Books Books Books.
Feb. 13th, 2009 03:29 amI'm hoping to do more reading this year, newly purchased television notwithstanding. Here's some of what I've been reading.
Currently Reading
Short Fiction
Currently Reading
- The Haunting of Hill House—Shirley Jackson. I've made considerably more progress since the last time this book went AWOL, and I'm enjoying it. I saw the 1999 version of the film, and thought it was awful, but saw enough interesting things in the margins to make me think that the book would be reading (especially after I learned it was by Jackson).
- City of Quartz—Mike Davis. One of my goals this year is to learn more about the history of the Los Angeles area of Southern California. Davis's outlook feels overly Marxist to me—one endnote bewilderingly asks the writer for sympathy toward Aleister Crowley because he once wrote letters to Trotsky. But while I sometimes question the conclusions, the far-left position provides a good vantage point to deconstruct the various mythoi of Los Angeles across its history. Sadly, my library branch did not have the revised edition.

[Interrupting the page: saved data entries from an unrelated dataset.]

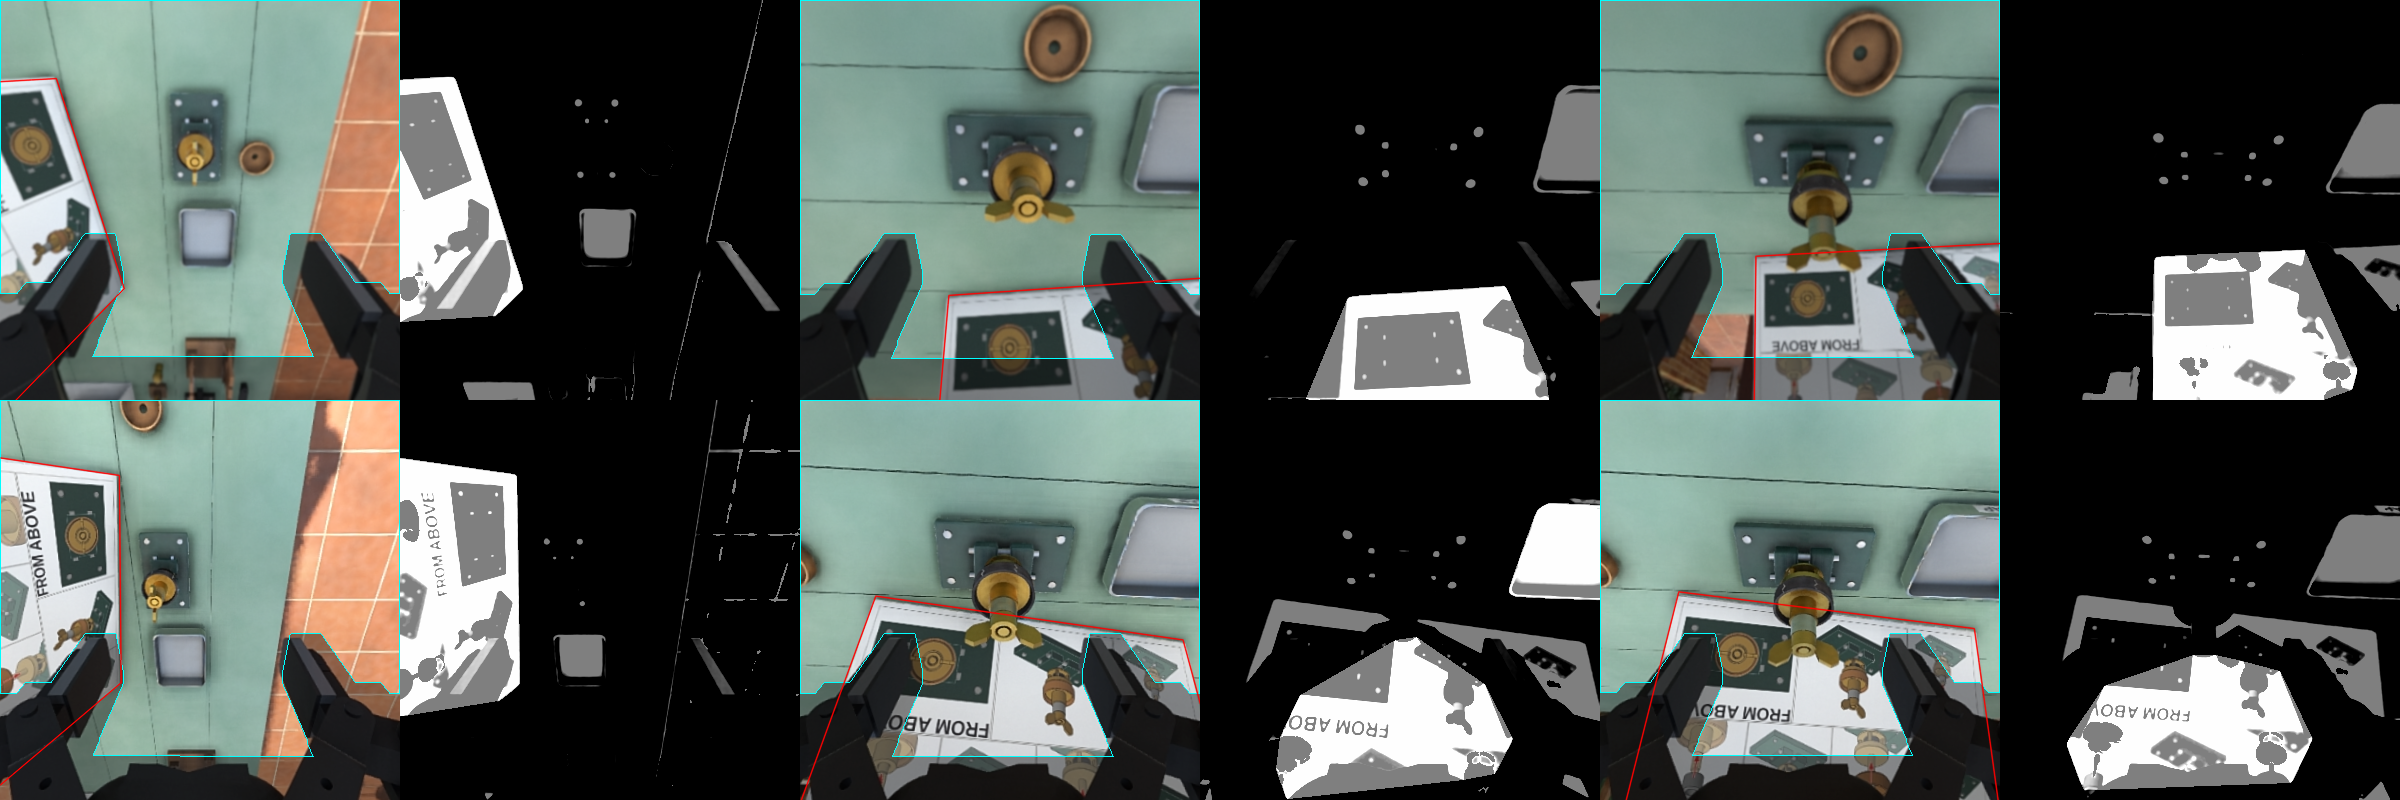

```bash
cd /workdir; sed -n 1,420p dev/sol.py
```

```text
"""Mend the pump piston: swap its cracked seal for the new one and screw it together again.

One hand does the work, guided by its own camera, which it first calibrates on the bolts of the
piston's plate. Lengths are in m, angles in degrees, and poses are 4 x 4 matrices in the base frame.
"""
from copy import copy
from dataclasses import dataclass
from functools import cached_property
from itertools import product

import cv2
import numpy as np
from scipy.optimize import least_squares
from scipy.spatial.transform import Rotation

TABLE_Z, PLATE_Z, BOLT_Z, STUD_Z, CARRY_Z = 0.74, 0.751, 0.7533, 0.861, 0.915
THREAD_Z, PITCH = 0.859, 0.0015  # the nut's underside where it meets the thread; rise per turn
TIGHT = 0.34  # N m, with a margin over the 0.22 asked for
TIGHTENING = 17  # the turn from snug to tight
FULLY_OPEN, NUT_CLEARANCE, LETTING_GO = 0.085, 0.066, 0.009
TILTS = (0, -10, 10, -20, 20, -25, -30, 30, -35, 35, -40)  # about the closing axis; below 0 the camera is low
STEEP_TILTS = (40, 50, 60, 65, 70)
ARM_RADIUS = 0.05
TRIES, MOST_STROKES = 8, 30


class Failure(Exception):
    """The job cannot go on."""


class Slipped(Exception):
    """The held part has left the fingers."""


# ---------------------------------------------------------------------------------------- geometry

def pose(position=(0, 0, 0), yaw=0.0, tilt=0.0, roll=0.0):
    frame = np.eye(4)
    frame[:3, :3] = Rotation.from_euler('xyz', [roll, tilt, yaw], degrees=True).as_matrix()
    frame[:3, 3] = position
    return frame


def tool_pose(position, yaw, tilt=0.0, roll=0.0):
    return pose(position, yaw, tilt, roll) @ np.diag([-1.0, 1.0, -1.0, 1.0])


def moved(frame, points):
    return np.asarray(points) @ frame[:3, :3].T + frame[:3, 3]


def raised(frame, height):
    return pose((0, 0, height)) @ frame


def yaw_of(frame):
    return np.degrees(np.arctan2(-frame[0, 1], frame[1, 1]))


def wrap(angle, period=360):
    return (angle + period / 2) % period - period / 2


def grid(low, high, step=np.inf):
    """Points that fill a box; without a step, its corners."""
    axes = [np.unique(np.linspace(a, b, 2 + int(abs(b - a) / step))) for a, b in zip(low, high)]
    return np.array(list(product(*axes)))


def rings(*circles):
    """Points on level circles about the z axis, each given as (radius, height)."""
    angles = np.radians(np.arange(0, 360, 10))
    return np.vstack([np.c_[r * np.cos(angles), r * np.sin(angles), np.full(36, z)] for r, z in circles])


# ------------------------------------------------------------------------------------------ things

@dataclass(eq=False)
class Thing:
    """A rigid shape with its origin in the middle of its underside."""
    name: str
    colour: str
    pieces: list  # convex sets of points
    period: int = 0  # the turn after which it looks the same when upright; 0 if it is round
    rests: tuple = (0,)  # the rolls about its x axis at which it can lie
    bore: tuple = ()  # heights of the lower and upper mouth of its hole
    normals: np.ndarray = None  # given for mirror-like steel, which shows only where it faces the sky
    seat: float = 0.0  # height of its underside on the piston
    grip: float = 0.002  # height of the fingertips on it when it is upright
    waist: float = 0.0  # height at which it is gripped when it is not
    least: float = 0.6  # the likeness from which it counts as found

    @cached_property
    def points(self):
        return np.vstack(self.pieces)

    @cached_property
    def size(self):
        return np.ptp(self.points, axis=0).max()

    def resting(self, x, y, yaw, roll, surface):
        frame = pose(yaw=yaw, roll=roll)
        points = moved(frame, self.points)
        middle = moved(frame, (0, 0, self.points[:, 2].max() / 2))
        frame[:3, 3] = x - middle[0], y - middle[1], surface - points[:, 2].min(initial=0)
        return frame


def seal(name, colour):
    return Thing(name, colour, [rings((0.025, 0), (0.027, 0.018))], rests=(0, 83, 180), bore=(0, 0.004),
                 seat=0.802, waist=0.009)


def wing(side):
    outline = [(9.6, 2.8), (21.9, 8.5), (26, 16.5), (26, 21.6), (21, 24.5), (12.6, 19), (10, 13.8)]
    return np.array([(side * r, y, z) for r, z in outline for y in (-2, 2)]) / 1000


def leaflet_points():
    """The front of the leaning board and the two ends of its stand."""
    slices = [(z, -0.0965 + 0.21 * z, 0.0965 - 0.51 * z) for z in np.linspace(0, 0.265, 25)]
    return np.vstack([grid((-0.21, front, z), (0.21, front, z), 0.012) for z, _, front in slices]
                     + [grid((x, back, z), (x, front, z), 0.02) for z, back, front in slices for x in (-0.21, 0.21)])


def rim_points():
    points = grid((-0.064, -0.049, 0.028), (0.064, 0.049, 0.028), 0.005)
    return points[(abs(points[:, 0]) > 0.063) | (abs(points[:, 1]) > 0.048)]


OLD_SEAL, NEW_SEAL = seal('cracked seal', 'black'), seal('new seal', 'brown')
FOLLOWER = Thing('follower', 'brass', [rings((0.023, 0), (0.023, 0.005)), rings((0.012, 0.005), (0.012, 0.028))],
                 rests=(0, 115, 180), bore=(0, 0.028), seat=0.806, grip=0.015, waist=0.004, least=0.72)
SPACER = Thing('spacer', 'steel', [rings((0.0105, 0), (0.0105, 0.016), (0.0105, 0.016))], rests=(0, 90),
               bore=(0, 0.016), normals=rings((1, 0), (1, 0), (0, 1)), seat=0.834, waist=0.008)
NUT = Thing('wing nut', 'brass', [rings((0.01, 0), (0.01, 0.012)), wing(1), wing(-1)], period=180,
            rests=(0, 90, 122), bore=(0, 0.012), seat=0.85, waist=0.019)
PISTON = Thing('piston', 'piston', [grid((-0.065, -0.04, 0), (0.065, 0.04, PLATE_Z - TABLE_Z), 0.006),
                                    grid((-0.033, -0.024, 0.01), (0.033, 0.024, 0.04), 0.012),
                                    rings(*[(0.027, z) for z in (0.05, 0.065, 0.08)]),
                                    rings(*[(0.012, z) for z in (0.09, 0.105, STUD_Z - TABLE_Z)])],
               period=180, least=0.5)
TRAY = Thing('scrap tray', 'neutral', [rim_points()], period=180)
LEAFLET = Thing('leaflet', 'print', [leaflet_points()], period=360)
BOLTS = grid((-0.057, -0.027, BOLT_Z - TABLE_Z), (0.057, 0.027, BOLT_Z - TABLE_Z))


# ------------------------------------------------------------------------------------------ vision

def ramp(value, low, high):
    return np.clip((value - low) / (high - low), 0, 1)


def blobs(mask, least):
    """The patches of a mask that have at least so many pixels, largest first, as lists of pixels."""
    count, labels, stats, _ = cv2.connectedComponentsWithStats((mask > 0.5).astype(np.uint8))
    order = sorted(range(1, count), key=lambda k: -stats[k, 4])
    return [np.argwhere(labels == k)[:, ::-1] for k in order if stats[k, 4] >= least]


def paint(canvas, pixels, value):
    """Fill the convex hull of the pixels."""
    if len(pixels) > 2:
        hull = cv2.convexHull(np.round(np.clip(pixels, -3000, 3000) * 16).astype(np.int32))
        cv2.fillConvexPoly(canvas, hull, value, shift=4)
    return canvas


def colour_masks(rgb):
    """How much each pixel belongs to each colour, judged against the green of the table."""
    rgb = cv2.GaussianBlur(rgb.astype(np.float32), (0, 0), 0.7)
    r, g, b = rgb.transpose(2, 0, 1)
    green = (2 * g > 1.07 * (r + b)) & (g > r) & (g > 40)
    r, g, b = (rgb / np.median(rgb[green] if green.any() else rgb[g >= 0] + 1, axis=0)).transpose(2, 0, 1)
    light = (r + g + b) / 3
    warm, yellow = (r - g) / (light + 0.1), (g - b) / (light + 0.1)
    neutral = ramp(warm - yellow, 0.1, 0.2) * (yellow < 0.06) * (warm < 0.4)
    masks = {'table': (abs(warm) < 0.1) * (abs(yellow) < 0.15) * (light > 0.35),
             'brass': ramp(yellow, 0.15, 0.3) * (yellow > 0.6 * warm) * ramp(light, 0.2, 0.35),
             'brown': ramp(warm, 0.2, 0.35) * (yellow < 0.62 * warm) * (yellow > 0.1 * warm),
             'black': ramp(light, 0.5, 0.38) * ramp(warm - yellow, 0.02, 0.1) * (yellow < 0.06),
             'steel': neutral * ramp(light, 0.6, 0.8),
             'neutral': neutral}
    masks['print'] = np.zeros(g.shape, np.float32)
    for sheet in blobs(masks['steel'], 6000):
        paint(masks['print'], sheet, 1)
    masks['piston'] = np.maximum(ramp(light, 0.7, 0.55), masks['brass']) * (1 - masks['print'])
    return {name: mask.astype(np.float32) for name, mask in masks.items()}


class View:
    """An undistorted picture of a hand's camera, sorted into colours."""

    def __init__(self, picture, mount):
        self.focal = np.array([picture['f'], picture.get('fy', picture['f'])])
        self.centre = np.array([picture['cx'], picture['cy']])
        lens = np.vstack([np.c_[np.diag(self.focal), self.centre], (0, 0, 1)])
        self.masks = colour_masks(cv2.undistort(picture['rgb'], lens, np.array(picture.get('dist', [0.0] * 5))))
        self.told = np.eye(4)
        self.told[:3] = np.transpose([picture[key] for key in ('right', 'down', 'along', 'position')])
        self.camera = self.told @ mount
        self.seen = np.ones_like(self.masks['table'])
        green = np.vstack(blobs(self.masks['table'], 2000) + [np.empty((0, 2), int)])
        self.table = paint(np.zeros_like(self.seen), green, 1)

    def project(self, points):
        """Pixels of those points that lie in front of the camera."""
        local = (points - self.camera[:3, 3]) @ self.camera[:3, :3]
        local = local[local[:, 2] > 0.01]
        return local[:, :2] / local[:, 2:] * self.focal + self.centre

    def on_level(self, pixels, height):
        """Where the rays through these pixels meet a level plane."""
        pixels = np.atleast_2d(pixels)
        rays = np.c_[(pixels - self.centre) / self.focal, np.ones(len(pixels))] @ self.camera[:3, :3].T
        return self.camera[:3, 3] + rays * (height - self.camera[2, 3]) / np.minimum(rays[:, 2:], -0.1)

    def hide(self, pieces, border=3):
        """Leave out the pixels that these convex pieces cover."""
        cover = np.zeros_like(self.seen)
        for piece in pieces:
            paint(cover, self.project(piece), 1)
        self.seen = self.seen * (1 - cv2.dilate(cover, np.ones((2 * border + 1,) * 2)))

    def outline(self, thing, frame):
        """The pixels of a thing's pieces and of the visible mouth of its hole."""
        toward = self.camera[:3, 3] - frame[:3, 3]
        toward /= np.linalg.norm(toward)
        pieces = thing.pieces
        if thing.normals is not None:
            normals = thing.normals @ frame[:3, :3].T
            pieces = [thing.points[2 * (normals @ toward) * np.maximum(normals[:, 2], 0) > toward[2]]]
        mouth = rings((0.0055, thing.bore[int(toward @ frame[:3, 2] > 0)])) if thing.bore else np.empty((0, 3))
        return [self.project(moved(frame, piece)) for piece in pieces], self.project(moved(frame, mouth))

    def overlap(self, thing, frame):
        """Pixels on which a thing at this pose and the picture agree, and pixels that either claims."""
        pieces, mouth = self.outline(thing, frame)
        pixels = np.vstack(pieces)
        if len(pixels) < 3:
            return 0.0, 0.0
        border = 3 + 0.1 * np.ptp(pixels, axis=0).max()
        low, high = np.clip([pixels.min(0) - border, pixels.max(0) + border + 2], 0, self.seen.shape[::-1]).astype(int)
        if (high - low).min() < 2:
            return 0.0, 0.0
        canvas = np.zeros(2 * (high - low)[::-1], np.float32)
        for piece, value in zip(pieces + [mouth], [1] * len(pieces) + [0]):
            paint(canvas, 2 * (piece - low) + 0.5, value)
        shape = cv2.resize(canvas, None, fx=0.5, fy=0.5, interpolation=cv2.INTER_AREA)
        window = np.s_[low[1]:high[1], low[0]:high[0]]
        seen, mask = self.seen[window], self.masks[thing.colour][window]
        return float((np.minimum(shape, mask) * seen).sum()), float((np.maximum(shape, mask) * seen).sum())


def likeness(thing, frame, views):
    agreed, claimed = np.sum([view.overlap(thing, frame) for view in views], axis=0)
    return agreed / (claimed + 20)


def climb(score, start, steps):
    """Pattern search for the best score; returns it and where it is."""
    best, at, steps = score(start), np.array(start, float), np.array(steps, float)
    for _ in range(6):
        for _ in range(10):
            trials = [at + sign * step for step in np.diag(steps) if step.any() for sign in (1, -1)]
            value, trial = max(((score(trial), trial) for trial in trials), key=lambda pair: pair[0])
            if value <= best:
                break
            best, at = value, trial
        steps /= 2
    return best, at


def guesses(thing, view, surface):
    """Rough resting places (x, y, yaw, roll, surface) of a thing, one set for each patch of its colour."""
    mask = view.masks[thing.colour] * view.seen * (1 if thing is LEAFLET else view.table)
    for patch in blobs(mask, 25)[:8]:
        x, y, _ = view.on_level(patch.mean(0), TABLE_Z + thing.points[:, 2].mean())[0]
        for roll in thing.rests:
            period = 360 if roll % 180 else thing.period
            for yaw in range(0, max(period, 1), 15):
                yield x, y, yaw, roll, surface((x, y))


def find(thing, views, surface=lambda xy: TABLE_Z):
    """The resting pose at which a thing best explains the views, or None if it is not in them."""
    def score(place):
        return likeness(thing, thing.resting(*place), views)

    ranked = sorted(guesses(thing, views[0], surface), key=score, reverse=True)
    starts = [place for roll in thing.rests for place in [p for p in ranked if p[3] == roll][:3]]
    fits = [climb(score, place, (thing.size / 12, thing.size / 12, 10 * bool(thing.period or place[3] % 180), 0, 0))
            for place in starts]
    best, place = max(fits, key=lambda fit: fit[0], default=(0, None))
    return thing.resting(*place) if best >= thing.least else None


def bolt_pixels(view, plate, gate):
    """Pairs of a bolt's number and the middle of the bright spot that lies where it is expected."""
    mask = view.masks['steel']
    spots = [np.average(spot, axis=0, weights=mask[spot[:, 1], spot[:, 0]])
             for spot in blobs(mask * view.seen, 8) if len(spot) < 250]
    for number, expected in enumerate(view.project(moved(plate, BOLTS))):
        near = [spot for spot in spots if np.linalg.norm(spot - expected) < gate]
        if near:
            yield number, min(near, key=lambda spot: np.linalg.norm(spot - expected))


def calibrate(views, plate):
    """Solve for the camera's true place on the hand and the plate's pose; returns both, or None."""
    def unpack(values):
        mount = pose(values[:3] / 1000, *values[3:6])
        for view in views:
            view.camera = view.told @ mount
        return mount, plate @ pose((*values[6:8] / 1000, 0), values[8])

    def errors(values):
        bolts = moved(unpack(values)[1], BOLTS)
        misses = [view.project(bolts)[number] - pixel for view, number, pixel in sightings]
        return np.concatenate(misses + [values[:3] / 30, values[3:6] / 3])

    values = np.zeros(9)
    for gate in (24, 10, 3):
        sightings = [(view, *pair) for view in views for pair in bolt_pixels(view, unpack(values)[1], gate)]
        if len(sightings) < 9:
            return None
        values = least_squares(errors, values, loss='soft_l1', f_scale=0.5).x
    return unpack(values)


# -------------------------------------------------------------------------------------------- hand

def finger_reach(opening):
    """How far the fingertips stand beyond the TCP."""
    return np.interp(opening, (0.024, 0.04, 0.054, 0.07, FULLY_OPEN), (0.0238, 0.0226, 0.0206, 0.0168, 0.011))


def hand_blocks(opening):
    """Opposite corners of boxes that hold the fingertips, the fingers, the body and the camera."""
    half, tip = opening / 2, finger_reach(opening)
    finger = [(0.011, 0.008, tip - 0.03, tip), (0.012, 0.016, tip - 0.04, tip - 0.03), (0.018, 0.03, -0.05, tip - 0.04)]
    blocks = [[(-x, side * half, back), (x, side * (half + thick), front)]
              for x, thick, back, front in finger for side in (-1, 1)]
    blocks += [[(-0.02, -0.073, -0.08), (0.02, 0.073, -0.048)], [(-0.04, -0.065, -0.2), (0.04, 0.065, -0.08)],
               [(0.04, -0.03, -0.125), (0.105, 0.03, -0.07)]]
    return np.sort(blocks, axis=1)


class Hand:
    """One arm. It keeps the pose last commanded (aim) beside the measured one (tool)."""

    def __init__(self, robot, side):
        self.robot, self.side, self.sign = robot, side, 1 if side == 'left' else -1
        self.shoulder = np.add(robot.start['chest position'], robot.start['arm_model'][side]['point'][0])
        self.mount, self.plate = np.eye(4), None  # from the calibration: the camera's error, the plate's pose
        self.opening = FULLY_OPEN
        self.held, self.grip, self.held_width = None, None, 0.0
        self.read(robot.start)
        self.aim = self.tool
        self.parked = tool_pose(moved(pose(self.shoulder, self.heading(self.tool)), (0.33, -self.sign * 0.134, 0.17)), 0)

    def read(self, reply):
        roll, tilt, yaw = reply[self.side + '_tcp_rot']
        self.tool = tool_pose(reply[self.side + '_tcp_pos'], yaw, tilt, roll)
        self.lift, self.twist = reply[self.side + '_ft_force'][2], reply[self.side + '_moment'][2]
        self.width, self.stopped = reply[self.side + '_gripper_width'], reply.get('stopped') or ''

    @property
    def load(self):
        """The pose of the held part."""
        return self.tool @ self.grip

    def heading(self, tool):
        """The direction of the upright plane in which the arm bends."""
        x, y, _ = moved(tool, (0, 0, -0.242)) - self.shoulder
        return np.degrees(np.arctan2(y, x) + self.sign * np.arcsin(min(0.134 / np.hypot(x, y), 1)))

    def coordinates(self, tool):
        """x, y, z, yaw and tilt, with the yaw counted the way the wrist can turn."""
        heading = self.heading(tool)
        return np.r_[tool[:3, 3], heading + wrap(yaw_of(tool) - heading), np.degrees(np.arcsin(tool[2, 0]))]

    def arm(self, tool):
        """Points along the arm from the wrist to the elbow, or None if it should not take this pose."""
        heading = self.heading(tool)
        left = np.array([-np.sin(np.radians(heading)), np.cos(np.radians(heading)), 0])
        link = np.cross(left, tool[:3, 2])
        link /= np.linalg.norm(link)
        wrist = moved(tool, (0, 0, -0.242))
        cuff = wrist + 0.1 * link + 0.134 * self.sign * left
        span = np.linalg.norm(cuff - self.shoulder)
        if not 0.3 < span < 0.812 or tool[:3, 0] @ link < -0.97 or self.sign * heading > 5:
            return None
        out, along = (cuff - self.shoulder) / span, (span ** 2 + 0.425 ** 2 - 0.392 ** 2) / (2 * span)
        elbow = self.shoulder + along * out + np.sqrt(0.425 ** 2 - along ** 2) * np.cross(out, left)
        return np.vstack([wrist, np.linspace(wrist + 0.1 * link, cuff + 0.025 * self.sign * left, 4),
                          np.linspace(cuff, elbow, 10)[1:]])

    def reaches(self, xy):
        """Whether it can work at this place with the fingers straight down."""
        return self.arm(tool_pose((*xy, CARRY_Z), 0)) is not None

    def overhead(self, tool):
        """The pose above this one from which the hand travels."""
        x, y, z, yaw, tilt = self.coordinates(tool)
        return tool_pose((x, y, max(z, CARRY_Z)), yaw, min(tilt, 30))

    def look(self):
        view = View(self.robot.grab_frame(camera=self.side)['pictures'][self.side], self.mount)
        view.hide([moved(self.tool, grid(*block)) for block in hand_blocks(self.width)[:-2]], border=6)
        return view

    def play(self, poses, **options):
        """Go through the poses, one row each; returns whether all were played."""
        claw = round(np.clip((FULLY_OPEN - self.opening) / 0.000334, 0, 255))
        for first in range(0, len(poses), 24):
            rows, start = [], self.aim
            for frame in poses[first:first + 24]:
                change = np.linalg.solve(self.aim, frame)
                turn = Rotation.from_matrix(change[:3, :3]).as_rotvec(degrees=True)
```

- How Did You Get to Be Mexican?: A White/Brown Man's Search for Identity—Kevin R. Johnson. I was about to put this in finished books, but I just recalled that I haven't read the final chapter. I have mixed feelings about it. The theoretical sections are interesting, and because Johnson is a law professor, I have access to most of his cited sources at my workplace. On the other hand, the autobiographical sections feel meandering, as though he were shying away from driving strongly toward a thesis (in many cases, perhaps, in deference to those in the field in which he still works).
- Továngar = World: A Gabrieliño Word Book—Anne Galloway. Only a smattering of words from the language spoken in Los Angeles before Spanish colonization. I had been hoping for more information.
- Unmasking L.A.: Third Worlds and the City—Deepak Narang Sawhney (ed.). The book contained the line I criticized earlier. It was an uneven collection of work, and I ended up skipping much of it. It did point me toward City of Quartz, because nearly every essay derived in some way from the line of thinking put forth in Davis's book. In retrospect, I think that the reliance is in some cases so strong that the Quartz (or some other legend) is needed like to prevent the slide into incomprehensibility. That line still doesn't make any sense, though.
- I would've sworn I read something else last month. I need to look more closely.
Short Fiction
- "Until Forgiveness Comes—K. Tempest Bradford. Perhaps I'm a little weird in that the facts of the story—a terrorist attack and the discourse over how it should be remembered—pale in comparison to my interest in the form of the story. Bradford has an excellent grasp of the rhythm of an NPR segment (down to the reporter, with a name suspiciously and whimsically similar to the "musical" Sylvia Poggioli), to the point where I could easily hear the ever-present, but rarely informitive ambient sound that would accompany the piece. Made me tear up at work, which makes it memorable.
- "The Men Burned All the Boats"—Patricia Russo. As a tale told in dialogue, it's hard to tell at first, whether the protagonist is simply being ironic. But while there is certainly a great deal of deception, the core of grief and despair clarifies itself, and is not overtaken by hope.
It made me think that there's a tendency in all storytelling—though particularly, I suspect, in science fiction and fantasy—to use Hope as not merely a cure for grief, but nepenthe, relief by forgetting, or ignoring, or otherwise discounting the source of grief. In that context, the narrator's commitment to mourning is a brave and startling decision, one that challenges the reader to imagine what is to come, but what has gone before, which is far more than merely the boats that were burned.